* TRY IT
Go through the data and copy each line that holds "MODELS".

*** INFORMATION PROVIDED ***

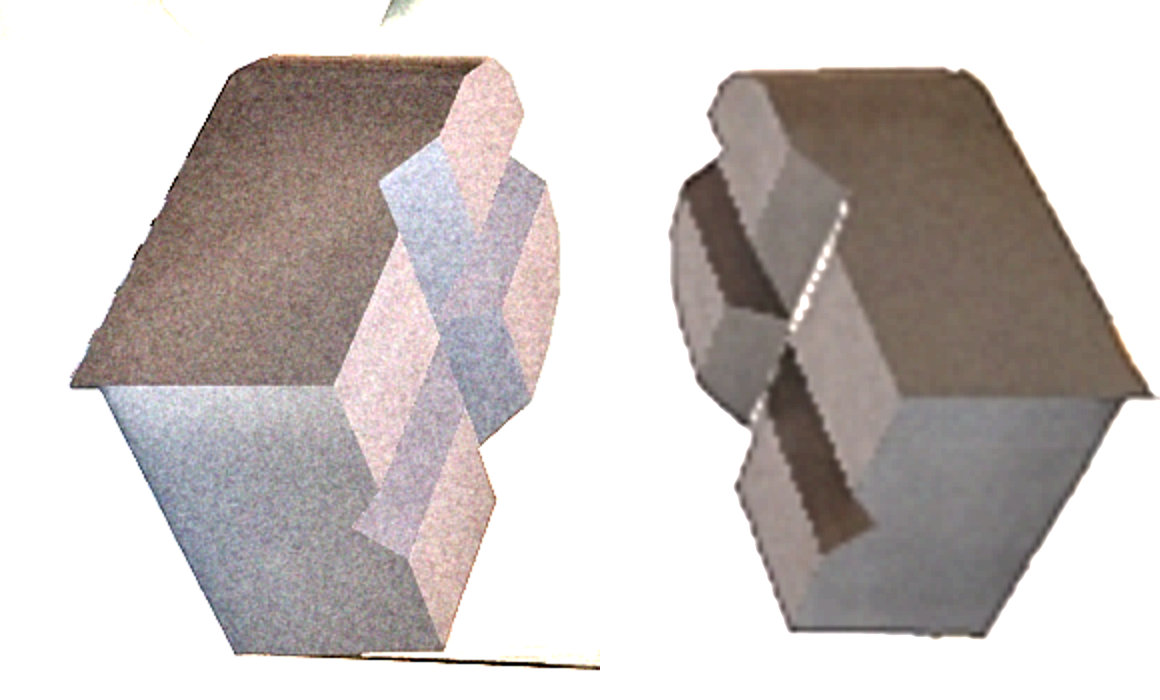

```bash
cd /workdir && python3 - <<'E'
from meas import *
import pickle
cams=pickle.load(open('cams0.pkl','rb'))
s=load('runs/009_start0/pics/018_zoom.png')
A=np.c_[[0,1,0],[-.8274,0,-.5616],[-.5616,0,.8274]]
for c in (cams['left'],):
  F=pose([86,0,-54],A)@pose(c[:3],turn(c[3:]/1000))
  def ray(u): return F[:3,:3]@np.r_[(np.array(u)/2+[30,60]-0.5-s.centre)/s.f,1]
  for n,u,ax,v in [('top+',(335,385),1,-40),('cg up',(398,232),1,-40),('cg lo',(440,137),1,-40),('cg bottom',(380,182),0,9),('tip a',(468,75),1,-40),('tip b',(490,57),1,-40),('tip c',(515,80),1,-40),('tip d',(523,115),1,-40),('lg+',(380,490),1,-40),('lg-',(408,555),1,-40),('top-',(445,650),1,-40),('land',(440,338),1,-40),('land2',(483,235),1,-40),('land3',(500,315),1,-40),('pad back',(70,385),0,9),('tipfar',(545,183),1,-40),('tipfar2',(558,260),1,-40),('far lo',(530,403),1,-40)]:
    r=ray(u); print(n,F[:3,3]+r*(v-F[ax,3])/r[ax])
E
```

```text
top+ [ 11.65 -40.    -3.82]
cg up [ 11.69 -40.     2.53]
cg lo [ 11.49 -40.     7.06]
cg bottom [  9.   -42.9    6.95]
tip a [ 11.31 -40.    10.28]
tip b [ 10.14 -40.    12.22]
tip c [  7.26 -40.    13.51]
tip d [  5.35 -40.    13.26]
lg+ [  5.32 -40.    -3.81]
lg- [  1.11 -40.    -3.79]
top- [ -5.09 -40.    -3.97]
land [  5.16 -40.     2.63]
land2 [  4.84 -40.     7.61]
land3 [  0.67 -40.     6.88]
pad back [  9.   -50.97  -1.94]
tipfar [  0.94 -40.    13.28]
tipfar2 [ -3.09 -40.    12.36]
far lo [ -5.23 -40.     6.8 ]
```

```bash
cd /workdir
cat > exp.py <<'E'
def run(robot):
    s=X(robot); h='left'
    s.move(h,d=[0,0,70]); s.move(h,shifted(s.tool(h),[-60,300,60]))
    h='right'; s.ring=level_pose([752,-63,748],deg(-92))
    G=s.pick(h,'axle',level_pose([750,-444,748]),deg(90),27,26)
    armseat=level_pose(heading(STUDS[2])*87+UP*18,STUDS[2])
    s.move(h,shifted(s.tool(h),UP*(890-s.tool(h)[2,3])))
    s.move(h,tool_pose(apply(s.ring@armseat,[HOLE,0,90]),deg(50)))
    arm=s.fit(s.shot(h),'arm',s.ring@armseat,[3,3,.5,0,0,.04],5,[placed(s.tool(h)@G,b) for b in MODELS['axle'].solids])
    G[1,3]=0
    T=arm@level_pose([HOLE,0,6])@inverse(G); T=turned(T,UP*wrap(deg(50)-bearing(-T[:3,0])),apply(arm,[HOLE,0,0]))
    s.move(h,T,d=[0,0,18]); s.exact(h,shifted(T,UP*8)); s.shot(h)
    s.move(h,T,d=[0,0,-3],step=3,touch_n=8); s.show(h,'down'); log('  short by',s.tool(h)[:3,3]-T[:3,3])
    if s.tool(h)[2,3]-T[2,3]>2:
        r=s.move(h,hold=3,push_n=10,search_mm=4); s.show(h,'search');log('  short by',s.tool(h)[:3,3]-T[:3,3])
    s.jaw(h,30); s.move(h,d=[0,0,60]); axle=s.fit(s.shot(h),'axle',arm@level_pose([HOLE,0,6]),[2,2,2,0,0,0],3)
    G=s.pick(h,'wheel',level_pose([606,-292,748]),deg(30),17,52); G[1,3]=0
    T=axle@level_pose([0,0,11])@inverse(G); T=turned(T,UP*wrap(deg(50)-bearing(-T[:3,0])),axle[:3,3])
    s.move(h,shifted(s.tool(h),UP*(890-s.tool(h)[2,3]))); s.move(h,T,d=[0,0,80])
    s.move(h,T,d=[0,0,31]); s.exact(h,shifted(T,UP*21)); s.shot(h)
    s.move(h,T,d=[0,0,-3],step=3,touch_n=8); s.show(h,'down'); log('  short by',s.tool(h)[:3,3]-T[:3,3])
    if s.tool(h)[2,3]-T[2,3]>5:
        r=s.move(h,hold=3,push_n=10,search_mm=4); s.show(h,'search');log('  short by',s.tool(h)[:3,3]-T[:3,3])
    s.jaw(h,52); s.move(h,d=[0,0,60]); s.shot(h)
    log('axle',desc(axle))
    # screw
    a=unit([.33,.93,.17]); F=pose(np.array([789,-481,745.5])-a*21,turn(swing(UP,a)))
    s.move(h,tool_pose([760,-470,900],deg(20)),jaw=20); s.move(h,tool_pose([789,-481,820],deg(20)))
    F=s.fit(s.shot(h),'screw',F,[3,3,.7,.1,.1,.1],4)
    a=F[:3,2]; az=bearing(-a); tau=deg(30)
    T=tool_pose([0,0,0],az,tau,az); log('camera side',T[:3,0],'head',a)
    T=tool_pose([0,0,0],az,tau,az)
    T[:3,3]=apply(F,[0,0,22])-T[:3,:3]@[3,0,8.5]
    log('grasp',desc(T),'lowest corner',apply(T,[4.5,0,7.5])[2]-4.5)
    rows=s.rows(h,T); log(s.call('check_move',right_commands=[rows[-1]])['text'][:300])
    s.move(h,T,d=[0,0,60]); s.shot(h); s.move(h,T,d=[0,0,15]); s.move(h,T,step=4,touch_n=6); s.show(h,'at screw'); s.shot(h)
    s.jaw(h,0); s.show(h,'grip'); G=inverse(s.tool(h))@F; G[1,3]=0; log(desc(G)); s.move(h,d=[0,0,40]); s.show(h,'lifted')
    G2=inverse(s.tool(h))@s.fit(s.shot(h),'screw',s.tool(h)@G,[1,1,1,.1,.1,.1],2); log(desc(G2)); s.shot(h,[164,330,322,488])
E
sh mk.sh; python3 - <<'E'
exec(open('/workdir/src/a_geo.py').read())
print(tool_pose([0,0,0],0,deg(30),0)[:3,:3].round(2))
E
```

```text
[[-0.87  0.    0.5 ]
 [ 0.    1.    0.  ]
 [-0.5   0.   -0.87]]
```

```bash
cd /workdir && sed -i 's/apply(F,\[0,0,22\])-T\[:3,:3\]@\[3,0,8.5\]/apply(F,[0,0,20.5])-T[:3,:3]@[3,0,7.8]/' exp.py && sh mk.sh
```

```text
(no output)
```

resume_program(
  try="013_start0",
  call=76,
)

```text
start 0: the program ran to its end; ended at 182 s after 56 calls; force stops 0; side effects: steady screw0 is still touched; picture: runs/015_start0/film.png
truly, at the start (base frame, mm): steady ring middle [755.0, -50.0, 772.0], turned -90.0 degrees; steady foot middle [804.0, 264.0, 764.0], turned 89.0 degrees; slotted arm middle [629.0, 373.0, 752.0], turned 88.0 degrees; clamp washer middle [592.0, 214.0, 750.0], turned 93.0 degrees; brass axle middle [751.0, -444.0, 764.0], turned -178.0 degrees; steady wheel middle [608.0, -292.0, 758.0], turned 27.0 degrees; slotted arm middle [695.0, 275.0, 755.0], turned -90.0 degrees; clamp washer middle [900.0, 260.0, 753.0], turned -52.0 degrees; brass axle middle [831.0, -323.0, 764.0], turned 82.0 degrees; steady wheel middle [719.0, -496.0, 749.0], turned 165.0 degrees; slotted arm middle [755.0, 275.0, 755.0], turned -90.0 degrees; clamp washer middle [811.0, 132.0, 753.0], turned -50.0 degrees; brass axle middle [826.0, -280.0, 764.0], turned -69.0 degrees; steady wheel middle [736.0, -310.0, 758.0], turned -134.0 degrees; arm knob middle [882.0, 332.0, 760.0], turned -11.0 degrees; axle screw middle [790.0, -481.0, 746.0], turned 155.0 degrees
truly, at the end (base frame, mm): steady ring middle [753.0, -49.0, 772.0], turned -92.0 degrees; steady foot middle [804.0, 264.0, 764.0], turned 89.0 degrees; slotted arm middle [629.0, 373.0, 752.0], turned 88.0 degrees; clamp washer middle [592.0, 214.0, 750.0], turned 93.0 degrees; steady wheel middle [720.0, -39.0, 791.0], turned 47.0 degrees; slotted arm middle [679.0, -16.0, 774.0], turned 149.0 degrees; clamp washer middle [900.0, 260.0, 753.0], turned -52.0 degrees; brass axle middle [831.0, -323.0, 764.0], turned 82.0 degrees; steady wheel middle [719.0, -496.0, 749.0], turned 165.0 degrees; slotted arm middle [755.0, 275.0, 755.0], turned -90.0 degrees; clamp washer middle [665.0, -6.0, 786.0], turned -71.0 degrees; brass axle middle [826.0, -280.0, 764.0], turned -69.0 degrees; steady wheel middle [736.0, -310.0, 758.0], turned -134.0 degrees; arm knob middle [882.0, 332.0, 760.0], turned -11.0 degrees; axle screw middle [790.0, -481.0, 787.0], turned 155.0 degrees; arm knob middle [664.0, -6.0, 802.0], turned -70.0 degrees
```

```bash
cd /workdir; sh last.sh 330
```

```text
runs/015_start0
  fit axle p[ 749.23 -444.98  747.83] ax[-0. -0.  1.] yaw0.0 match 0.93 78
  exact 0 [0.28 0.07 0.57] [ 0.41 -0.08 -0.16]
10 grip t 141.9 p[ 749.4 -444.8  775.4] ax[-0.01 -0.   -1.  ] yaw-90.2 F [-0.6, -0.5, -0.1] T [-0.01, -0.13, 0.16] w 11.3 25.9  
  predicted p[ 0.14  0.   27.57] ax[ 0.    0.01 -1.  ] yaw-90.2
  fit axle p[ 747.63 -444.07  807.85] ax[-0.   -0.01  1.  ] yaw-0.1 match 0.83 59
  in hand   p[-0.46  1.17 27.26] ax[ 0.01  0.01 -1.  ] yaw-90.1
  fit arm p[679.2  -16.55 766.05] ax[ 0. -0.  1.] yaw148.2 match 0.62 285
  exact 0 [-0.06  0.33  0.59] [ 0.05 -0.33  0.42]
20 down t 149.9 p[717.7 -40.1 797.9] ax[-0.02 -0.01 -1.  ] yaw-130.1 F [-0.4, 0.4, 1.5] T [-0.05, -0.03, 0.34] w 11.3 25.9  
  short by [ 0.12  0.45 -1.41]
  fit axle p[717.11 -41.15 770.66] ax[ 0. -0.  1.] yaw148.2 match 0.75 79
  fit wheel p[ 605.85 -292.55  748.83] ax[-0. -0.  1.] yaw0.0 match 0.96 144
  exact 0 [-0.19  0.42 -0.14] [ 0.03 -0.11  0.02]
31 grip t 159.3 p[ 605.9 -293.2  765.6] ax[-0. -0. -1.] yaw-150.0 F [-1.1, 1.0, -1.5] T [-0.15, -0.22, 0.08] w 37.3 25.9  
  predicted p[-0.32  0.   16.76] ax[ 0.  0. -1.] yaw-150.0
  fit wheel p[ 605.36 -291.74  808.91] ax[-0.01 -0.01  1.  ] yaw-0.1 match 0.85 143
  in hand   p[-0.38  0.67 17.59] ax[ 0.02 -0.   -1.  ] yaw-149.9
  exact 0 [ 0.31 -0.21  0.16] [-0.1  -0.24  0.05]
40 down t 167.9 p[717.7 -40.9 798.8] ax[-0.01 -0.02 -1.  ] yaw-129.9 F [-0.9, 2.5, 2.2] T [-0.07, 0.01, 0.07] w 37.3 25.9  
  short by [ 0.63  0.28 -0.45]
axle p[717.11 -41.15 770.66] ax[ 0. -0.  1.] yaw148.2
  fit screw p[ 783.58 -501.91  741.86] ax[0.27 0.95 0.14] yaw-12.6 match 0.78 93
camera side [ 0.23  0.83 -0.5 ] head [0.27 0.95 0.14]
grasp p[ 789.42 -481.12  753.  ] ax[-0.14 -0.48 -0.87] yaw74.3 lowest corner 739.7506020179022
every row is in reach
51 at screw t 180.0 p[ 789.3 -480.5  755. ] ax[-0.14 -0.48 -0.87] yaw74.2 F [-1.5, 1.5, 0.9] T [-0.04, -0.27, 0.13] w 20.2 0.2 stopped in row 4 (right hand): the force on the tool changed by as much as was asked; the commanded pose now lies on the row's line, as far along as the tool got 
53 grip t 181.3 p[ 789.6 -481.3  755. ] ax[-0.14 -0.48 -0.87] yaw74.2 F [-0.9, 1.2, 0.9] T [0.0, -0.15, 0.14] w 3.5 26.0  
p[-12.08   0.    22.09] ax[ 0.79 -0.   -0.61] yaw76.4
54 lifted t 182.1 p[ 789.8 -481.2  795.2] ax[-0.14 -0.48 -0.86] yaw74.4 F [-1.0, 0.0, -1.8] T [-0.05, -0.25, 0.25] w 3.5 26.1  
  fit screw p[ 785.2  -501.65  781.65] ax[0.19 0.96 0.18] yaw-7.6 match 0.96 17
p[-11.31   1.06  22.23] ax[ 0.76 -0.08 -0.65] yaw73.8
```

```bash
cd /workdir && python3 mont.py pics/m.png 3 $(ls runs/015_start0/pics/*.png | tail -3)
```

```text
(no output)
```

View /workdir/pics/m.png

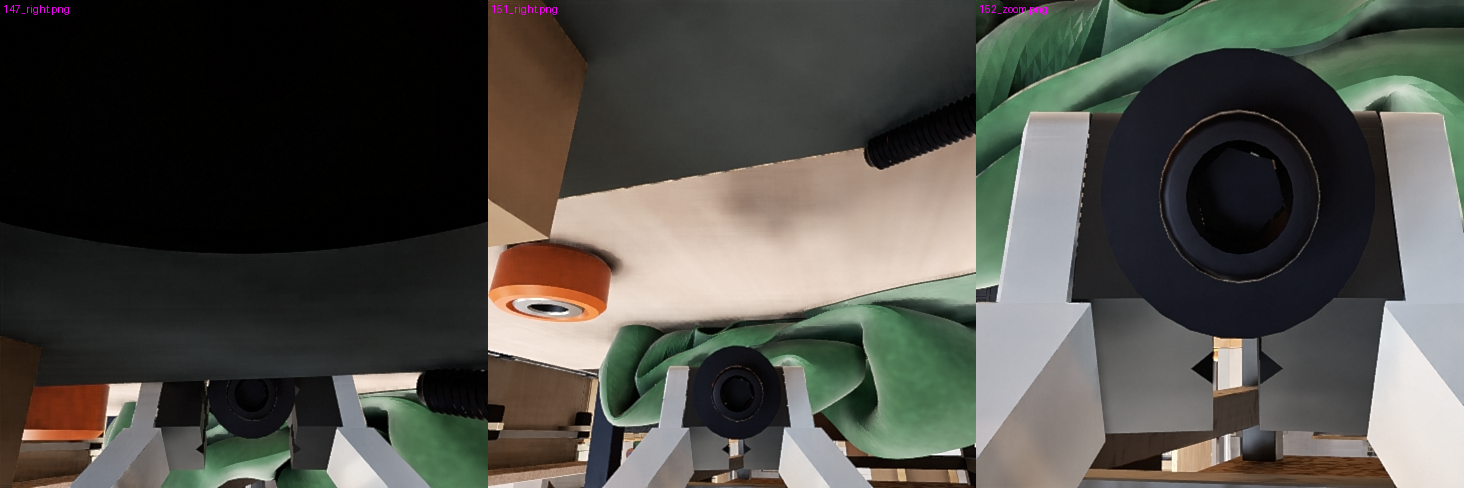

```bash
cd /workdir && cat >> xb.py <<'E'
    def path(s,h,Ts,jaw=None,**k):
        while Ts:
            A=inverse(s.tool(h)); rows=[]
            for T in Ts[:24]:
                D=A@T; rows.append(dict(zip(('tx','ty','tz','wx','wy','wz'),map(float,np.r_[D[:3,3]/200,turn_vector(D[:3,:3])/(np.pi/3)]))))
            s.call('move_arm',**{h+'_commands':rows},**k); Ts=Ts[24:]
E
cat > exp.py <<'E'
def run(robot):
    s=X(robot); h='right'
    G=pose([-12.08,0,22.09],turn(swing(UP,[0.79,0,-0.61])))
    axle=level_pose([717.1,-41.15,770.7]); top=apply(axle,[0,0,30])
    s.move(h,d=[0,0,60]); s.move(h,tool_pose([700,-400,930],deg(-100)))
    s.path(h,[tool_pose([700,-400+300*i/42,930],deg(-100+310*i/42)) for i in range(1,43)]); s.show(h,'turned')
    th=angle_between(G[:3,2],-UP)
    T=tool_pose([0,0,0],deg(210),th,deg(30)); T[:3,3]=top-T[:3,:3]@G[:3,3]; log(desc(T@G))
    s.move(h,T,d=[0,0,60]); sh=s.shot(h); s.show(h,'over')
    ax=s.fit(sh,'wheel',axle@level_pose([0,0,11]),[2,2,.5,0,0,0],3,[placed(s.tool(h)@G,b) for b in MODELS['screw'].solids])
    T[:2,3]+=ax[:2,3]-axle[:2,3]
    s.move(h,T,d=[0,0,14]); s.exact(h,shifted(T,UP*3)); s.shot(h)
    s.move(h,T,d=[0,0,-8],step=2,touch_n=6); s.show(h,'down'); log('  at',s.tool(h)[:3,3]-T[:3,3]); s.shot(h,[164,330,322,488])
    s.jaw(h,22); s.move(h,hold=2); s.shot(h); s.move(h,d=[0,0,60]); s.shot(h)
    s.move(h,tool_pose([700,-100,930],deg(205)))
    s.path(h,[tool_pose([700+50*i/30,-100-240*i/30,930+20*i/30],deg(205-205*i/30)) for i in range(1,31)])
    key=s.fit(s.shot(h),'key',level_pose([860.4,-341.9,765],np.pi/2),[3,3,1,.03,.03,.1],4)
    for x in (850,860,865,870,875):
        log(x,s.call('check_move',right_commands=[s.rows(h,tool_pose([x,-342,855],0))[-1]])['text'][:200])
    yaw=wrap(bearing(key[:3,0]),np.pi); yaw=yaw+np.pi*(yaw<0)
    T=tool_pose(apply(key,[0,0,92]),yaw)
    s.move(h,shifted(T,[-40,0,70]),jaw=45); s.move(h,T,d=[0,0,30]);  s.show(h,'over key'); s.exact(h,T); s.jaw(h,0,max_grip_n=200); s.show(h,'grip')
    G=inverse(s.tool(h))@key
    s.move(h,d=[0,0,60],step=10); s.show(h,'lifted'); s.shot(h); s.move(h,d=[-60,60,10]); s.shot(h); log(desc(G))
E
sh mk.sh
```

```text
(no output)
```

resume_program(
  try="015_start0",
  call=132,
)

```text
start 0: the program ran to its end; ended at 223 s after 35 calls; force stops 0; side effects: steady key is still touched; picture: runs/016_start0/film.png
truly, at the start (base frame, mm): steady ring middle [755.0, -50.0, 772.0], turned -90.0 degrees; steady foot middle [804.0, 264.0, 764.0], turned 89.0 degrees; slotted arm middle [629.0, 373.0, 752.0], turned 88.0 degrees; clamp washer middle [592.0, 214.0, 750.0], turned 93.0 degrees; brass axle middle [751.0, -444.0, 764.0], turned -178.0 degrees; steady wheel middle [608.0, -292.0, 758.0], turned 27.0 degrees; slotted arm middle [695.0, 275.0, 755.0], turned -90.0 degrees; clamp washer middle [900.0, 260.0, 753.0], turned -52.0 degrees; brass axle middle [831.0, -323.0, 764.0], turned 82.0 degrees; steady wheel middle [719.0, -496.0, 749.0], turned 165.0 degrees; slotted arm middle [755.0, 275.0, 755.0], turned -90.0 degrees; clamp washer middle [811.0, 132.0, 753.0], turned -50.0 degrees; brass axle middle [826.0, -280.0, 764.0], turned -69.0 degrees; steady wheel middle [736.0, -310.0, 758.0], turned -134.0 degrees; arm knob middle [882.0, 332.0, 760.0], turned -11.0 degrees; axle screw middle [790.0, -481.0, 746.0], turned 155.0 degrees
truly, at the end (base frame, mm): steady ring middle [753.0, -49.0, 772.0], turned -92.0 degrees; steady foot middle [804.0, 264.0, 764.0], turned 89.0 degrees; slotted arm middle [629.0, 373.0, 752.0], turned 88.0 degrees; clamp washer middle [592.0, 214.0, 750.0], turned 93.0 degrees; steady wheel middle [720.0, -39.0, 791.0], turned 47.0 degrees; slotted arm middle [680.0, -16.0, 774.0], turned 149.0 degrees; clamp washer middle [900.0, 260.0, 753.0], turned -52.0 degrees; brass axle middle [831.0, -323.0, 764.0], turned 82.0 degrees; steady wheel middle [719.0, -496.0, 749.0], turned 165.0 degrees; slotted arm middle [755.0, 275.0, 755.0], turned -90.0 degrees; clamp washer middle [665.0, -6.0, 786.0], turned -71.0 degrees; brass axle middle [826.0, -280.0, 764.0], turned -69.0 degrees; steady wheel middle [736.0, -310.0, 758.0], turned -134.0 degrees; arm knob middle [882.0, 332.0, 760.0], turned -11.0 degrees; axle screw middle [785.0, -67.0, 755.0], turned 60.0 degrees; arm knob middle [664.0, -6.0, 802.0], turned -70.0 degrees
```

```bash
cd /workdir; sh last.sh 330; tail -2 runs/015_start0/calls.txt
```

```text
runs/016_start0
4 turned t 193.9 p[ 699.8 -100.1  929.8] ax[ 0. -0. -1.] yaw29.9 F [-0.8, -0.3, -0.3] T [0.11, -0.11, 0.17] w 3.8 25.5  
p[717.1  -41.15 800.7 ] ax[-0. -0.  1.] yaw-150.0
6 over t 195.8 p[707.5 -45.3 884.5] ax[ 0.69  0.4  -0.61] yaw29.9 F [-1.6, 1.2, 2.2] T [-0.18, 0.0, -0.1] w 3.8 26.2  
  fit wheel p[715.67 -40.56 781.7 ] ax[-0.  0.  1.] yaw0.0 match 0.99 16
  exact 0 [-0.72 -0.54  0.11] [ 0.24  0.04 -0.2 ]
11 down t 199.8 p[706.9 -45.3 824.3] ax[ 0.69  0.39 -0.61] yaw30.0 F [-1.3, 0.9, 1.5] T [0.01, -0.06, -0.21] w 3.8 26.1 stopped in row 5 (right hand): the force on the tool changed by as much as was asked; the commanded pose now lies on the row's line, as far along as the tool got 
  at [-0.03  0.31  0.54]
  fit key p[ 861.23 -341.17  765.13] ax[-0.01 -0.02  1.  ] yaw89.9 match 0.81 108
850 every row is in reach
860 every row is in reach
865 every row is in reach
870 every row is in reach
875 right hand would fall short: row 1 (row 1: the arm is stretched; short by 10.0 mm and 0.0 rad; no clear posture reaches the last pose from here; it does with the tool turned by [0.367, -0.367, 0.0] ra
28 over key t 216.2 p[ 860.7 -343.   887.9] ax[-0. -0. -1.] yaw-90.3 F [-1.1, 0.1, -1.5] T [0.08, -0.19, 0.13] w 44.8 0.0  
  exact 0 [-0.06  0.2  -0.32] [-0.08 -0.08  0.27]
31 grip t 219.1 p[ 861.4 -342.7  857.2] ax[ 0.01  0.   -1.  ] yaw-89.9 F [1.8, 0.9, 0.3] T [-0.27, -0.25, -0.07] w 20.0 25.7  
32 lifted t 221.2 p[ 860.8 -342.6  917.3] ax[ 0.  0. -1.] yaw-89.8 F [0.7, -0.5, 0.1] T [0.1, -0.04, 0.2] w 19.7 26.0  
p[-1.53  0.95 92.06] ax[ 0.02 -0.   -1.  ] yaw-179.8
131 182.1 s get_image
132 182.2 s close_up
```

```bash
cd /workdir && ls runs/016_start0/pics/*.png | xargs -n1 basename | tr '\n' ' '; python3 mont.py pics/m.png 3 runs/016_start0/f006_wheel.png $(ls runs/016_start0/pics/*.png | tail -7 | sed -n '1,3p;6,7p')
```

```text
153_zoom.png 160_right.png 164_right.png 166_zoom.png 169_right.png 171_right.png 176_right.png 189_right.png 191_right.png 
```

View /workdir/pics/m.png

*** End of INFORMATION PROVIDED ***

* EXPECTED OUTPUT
    arm=s.fit(s.shot(h),'arm',s.ring@armseat,[3,3,.5,0,0,.04],5,[placed(s.tool(h)@G,b) for b in MODELS['axle'].solids])
    ax=s.fit(sh,'wheel',axle@level_pose([0,0,11]),[2,2,.5,0,0,0],3,[placed(s.tool(h)@G,b) for b in MODELS['screw'].solids])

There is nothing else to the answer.